Observe that the goal of dynamic data pricing is to create a “win-win” situation for both service providers and their consumers, with a reduction in the network congestion cost and with effective data usage schemes for MUs [1]. The interest of service providers is to motivate users to adopt their simple, preferably flat-rate, pricing for high QoS to operate the network at its optimal level. MobPrice has the aligned goal of effective sharing of communication services through data-usage sharing, while reducing the overall communication cost.

In real-world scenarios, cost-effective data usage and sharing of data with others are the core objectives for MUs. Because of high-traffic applications such as audio/video sharing and streaming apps on tiny mobile devices, MUs may run out of the available/allowed data usage within a certain time frame. In contrast, text-sharing applications (e.g., social networking, messaging, and e-mail) may have under-utilization of the available data usage. Thus, the sharing of such data usage balances the users’ needs at low costs.

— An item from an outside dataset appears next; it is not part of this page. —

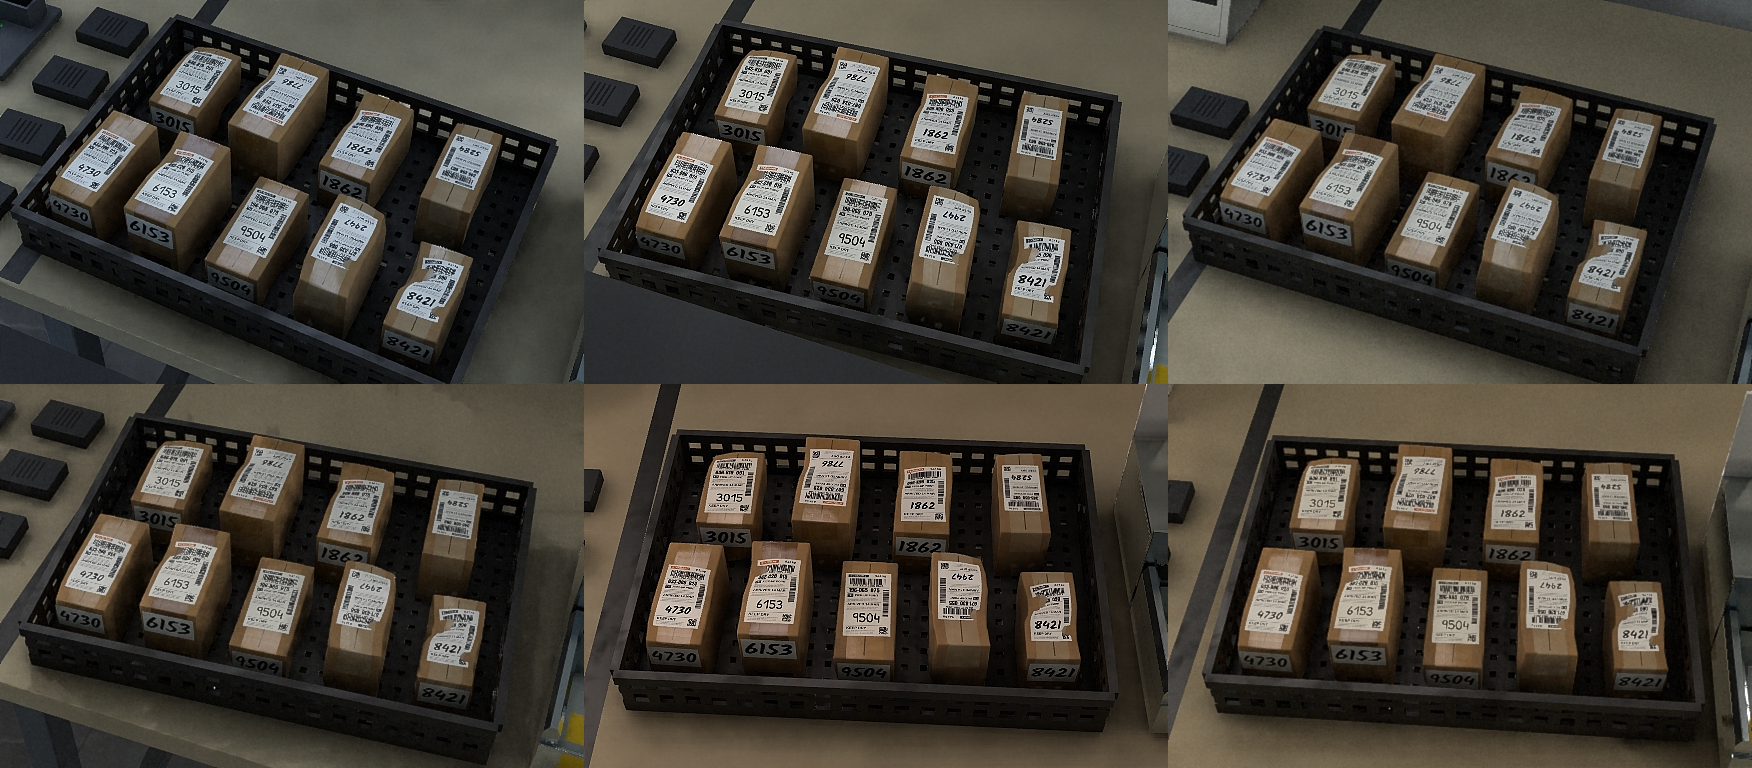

Let us consider that Alice and Bob have subscribed to an Internet data plan of 5 GB and 2 GB, respectively, with onemonth validity. If Alice has utilized only 3 GB of data, while Bob runs out of data usage well before the expiry of his plan, then Alice may share data with Bob at a lower rate than the original rate charged by the service provider, as the remaining 2 GB of data is of no use after its expiry. Such collaboration among users brings high utilization of data usage at a low cost.

Moreover, this collaboration inspires “offshore business,” where an MU acts as a relay peer, who subscribes to the plan and further distributes it among other MUs. This essentially creates a win-win situation for both (MUs and MSPs); i.e., MUs get the benefit of reduced-cost MSs because of service distribution, and MSPs get the benefit of a higher number of subscriptions.

The main contributions of our work are three-fold:

Interestingly, our performance study demonstrates that the pDP is indeed effective as compared to kDP because of the effective sharing of MSs, thereby reducing the communication cost per user. In contrast, cDP outperforms both kDP and pDP as cDP incorporates the benefits of both the schemes, i.e., kDP’s scaled-price approach and pDP’s peersharing-price approach.

The remainder of this paper is organized as follows: Section II presents the related work. The architecture of MobPrice is proposed in Section III. Sections IV, V, and VI describe the kDP, pDP, and cDP schemes, respectively, for the data pricing of various mobile services along with their respective theoretical description. Our performance study is presented in Section VII. Finally, Section VIII concludes MobPrice.

This section discusses the various existing data-pricing schemes and approaches proposed for mobile communication.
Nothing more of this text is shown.